Hydrogen made in America

Can you share the story behind the founding of FuelCellsEtc and the original motivations or unmet needs were that inspired its creation?

FuelCellsEtc actually evolved from an RCD company that worked in many different fields. One of the internal departments focused on membrane electrode assembly (MEA) fabrication for the company’s electrochemical testing—mostly proton exchange membrane (PEM) fuel cells and electrolyzers, but also hydrogen peroxide and ozone production. As our team attended conferences, researchers often asked if we could make MEAs on the side to support their work. Dan Westerheim, the original owner, saw this market pull over a couple of years and took the bold step to spin out the department. He licensed the technology from the original RCD company, and that’s how FuelCellsEtc came to be.
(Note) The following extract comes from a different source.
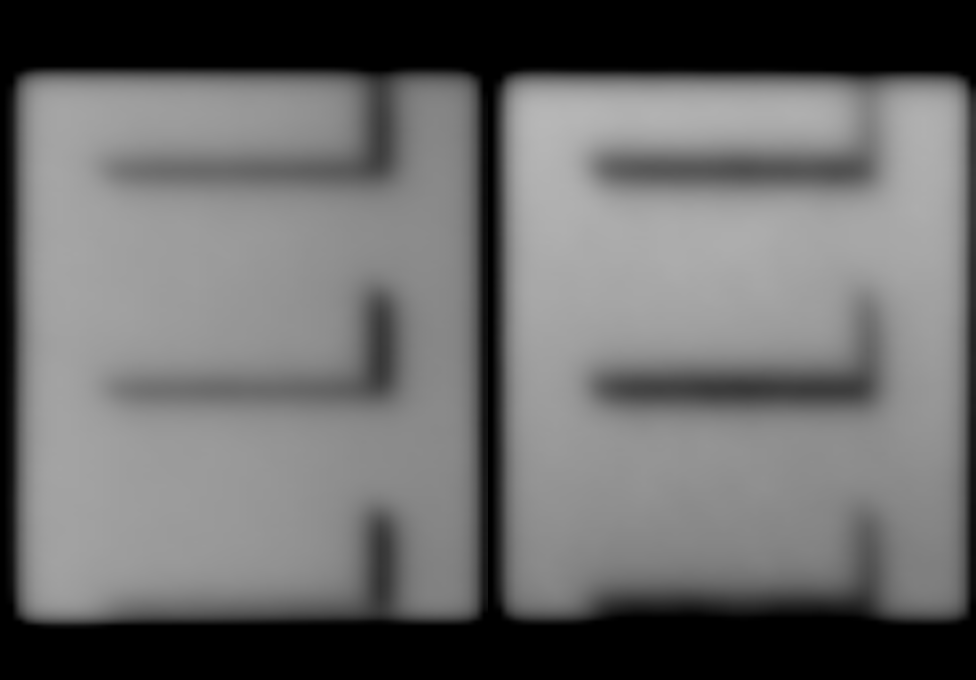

What was happening in the fuel cell or clean energy landscape two decades ago that convinced you this venture was both timely and important?

There has been—and continues to be—an ebb and flow in research funding and consumer interest in electrochemical technologies. What we saw was a consistent demand for small-scale products, but a fundamental lack of know-how in producing reliable MEAs. Many groups struggled to apply catalyst uniformly to substrates and get reproducible results. We believed we could fill that gap with customizable products and consistent quality that others couldn’t match.

Since your founding in 2003, what have been some of the major milestones or turning points in your company’s journey?

Early on, we acquired other companies, which expanded our capabilities and market presence, allowing exponential growth. Each year, as sales increased, we expanded our facility footprint to meet the needs for additional space and personnel.

Over the years, how has your product portfolio evolved—from those early custom MEAs to the diverse range of catalysts, membranes, and hardware you offer today?

As we hired more specialized staff and forecasted growth in certain areas, we brought more manufacturing in-house to reduce costs for our customers. By adding catalyst synthesis and machining capabilities, we cut outsourcing expenses and improved quality control, knowing every step from cradle to ship.

How did FuelCellsEtc grow its global customer base to include OEMs, universities, and individual researchers—from Texas to Japan and beyond?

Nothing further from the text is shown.